Мучимый тоской, писал я эту книгу, того рода тоской, которую, как натертую мозоль, ничто не в силах выжечь из души, — тоской по оставленному дому, по матери, страшное проклятие которой тяготеет надо мной и поныне, спустя тридцать с лишним лет после того, как оно было произнесено, по брату, по расплывчатым пейзажам моей юности, по жене брата моего, за любовь которой я не боролся, как надлежало, — даже по крысам в пекарне, и по тем я скучал. Мучимый угрызениями совести — из-за своего отъезда, формы его и мотивов. И мучимый гневом — из-за вырванной паутинки молодых корешков, которые еще свисали с подошв моих ног и донимали меня фантомными болями в тех местах, что были ампутированы даже из моей памяти.
Печаль переполняла меня во время писания. «А иногда подступает еще волна незваных слез, и набрасывает удавку на горло, и замышляет повиснуть на ресницах». Я то и дело отрывал взгляд от письменного стола и переводил его на портреты моих женщин, висевшие на стене. К тому времени я уже выбросил украденные у Ихиеля листы, которые вырвал из его альбомов накануне отъезда, и купил себе великолепные репродукции «Одалиски в серых шальварах» и «Венеры Урбинской». По правде говори, я куда больше люблю «Жену короля» и «Леду и лебедя» Гогена, но, подобно гусенку, который ходит за первым, кого увидел, когда прорвал скорлупу своего яйца, так и я всегда хочу быть с женщиной, которую увидел в тот миг, когда прорвалась девственная плева моих глаз.

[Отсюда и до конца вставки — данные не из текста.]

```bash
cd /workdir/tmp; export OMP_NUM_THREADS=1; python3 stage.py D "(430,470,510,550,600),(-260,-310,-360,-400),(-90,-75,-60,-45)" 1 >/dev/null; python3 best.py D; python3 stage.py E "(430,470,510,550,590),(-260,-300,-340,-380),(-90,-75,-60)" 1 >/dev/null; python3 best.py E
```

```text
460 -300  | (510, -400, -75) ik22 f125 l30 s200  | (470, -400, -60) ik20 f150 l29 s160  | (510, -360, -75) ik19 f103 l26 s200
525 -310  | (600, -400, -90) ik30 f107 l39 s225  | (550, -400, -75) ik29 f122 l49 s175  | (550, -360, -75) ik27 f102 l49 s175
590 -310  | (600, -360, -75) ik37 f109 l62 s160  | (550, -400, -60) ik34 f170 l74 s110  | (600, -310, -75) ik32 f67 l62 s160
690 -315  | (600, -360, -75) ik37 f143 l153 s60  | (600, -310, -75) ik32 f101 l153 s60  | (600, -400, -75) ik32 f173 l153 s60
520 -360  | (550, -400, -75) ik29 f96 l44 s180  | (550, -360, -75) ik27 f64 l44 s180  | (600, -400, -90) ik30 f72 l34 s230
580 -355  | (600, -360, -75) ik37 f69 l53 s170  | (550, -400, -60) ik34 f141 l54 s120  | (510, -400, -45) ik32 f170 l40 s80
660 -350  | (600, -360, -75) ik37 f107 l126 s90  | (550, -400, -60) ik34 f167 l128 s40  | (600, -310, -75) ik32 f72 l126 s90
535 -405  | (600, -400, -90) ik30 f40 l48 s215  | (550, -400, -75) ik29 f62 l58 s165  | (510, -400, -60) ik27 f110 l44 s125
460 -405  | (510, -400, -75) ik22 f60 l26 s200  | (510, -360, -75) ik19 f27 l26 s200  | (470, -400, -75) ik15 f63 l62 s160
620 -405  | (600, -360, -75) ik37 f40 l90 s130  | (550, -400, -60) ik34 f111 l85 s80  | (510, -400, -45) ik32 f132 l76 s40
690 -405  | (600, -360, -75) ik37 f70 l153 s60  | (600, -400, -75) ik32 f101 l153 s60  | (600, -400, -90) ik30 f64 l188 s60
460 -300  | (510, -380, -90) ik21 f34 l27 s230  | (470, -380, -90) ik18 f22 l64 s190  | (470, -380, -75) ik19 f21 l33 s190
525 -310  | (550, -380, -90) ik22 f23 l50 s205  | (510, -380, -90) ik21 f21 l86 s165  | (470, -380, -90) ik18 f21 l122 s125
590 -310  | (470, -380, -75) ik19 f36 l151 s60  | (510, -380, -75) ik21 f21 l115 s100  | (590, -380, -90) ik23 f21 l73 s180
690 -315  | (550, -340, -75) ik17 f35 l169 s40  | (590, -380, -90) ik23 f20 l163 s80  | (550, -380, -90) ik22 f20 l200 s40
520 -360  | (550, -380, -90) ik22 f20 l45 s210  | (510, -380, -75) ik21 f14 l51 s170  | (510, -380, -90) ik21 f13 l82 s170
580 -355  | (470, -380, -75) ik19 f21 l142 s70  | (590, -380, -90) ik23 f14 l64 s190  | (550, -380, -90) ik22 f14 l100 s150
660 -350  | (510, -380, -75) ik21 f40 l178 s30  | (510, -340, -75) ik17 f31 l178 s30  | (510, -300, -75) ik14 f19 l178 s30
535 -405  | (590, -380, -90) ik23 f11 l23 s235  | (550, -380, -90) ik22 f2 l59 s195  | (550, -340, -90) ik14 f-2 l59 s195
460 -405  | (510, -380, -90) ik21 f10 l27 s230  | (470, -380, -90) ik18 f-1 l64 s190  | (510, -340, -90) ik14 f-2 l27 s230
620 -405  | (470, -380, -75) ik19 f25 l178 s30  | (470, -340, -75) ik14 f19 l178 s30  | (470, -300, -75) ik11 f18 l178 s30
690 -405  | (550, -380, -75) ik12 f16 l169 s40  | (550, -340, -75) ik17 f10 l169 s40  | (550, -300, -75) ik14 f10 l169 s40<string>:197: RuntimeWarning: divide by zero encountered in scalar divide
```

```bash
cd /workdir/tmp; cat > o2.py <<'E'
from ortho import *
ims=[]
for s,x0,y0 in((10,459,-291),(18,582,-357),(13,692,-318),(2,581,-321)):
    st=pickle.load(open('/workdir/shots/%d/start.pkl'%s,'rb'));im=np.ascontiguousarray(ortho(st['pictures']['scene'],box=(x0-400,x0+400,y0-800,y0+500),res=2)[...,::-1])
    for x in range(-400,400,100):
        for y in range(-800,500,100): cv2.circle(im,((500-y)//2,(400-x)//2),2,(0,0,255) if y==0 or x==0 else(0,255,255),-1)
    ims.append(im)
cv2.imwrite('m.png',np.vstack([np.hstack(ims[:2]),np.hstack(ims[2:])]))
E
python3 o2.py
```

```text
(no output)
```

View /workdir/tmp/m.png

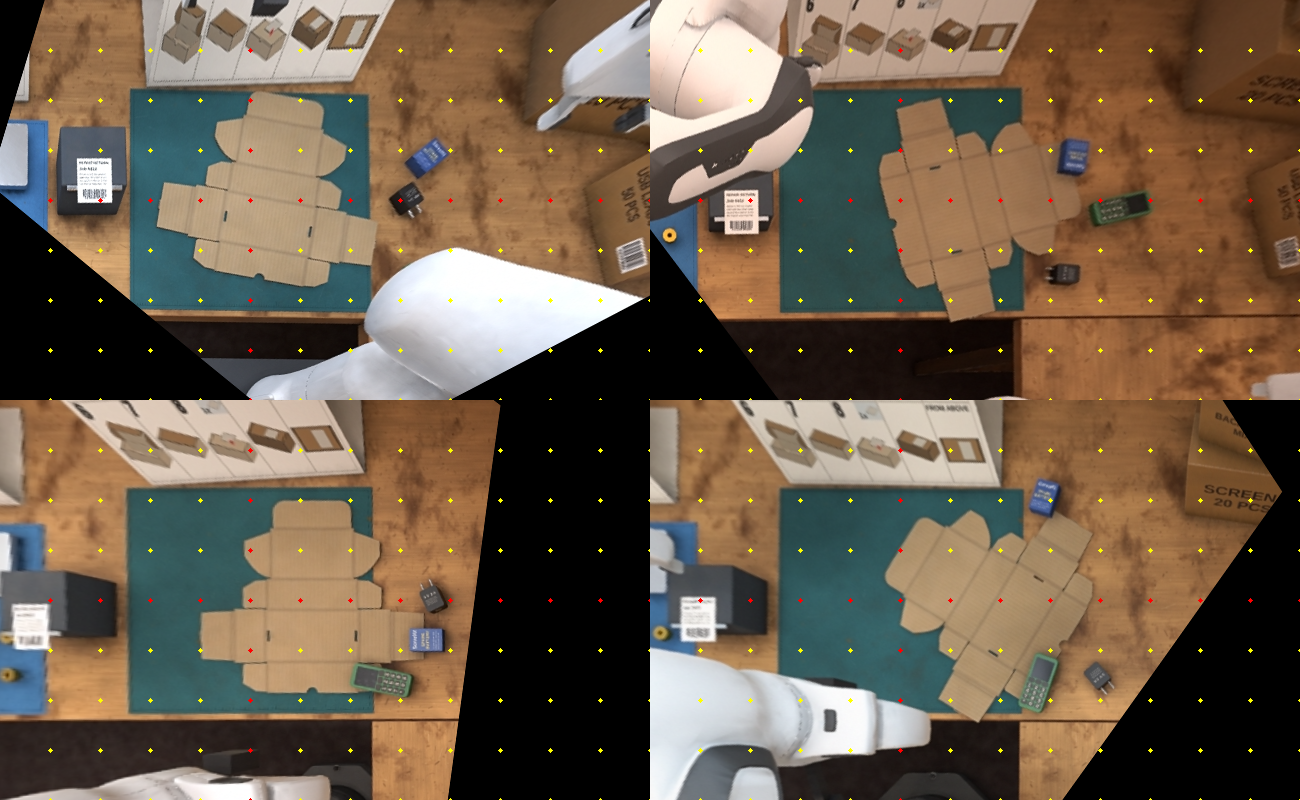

«Твои книги — подлая болтовня, — писал мне Яков. — У меня нет времени и знания английского, чтобы их дочитать».
Я не обиделся. Моя хлебная книга имела большой успех. В газетах писали об «эротической тайне хлебной буханки» и «ароматном очаровании истории хлебопечения», о хлебе, «сопровождающем род человеческий с начала цивилизации и каждого человека с его рождения до смерти», и об авторе, этом «потомке династии иерусалимских пекарей», который «на наших глазах месит чудную средиземноморскую смесь мифологии, гастрономии и истории».
Я еще расскажу тебе об этом, потом, чуть позже, о моем хлебе, об этом «bitter bread of banishment», горьком хлебе изгнания. Потом, чуть позже, когда стихнет эта боль, что гложет и томит мое сердце.